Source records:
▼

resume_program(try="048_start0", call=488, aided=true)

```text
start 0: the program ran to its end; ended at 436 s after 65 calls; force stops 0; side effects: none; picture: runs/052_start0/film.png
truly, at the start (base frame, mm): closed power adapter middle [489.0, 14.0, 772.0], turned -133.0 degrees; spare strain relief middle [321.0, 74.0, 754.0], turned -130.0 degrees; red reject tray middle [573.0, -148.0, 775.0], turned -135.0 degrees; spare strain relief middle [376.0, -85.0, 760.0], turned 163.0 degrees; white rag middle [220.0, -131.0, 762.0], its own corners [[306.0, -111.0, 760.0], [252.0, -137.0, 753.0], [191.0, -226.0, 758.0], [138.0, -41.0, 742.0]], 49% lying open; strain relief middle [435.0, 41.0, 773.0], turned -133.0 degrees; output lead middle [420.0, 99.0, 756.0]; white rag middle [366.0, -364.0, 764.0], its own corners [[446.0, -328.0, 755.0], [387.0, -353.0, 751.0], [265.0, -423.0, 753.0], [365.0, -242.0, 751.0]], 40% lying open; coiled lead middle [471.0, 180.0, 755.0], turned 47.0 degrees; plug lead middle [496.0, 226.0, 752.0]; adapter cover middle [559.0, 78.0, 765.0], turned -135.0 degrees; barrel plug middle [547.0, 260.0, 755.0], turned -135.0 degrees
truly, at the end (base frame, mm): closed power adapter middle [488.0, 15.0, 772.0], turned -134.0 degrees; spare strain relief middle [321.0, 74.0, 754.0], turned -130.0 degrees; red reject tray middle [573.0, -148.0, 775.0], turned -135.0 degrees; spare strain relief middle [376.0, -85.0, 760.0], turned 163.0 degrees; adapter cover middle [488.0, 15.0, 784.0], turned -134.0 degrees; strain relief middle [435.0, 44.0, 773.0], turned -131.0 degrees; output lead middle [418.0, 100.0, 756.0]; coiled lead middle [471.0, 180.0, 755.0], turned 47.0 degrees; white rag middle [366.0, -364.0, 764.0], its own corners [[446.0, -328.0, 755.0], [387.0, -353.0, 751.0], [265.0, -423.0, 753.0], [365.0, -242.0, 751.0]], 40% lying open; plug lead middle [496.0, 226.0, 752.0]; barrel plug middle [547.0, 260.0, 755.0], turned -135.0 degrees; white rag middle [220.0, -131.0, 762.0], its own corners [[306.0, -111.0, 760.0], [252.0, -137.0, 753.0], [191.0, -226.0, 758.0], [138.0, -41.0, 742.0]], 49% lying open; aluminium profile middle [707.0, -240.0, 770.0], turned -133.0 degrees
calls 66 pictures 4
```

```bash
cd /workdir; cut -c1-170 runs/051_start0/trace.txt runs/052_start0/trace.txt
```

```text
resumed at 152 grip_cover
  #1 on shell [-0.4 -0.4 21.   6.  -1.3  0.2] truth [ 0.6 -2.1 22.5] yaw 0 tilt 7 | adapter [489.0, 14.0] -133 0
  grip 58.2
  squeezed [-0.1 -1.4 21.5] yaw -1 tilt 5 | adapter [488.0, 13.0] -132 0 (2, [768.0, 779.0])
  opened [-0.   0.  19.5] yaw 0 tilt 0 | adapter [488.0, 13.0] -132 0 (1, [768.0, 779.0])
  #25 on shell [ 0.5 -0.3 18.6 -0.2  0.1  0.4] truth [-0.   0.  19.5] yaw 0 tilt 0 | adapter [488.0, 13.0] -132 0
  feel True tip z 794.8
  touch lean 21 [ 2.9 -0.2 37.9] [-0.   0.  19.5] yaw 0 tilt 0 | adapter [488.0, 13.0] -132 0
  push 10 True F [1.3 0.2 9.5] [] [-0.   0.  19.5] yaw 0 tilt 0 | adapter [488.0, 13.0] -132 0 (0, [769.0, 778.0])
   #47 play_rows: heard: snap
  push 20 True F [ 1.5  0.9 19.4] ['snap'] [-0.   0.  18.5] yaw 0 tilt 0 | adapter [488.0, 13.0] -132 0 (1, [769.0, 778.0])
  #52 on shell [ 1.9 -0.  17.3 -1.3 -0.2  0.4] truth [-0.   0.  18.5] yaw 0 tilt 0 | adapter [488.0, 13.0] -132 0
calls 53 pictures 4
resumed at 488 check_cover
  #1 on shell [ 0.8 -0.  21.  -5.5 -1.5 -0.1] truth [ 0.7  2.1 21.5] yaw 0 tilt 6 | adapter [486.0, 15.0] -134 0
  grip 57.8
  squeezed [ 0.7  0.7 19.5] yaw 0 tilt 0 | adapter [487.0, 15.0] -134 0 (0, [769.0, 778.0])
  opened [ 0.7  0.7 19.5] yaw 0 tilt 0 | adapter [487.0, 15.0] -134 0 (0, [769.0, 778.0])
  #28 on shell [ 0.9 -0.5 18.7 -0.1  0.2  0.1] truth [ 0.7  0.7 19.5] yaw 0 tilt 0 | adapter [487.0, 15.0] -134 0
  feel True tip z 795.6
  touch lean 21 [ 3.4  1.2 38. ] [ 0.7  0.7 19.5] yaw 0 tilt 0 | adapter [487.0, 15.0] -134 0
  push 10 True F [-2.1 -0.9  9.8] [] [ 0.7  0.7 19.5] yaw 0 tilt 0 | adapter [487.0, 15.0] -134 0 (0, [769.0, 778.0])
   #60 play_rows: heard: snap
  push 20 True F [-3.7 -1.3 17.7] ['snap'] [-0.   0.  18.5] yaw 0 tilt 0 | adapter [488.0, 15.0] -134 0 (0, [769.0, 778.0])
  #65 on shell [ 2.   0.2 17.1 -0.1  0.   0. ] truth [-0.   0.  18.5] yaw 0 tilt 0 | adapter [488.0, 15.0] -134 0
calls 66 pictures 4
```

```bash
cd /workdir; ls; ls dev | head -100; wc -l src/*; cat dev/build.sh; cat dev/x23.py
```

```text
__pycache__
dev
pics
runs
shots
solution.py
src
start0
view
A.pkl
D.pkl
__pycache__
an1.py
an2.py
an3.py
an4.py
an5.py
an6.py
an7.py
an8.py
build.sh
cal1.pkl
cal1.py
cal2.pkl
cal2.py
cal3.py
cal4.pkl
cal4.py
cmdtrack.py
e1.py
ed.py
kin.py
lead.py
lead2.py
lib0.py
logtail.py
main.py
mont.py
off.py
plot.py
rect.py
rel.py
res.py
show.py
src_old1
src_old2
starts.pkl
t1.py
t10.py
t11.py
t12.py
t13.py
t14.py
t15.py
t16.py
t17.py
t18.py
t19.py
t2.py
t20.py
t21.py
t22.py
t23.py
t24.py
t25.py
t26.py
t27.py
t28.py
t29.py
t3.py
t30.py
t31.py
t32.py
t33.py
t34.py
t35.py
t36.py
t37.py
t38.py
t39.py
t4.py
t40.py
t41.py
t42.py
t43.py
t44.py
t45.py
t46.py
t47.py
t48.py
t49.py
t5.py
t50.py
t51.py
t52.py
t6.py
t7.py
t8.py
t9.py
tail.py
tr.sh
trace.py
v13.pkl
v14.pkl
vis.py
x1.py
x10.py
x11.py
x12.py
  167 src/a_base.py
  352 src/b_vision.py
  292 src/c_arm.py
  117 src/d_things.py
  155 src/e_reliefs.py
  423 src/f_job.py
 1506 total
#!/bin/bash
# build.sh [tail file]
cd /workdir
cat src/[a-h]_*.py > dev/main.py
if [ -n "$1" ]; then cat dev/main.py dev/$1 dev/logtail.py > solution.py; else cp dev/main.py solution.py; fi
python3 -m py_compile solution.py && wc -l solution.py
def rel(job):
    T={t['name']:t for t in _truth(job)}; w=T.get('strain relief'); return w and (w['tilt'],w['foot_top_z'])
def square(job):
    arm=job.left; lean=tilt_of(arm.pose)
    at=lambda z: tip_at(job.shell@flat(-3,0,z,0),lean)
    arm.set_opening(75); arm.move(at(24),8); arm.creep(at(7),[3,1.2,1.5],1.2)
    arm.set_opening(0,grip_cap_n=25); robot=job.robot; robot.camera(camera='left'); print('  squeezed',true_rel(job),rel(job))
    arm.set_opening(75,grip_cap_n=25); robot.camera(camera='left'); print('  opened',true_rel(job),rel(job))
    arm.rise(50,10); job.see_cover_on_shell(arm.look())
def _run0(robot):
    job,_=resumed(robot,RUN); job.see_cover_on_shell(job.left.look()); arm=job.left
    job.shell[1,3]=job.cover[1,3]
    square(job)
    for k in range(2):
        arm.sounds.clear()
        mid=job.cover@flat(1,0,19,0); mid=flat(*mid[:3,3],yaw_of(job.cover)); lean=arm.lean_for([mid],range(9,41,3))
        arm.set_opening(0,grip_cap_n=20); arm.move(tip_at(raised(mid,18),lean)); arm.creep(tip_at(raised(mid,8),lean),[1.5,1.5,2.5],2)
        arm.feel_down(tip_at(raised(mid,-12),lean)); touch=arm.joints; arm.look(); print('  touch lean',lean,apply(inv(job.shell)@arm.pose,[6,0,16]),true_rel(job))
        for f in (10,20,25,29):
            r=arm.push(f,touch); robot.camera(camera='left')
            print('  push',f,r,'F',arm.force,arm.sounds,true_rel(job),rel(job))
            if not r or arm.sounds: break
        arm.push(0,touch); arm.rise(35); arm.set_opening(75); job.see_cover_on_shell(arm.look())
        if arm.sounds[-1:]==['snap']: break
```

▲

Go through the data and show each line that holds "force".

start 0: the program ran to its end; ended at 436 s after 65 calls; force stops 0; side effects: none; picture: runs/052_start0/film.png
            print('  push',f,r,'F',arm.force,arm.sounds,true_rel(job),rel(job))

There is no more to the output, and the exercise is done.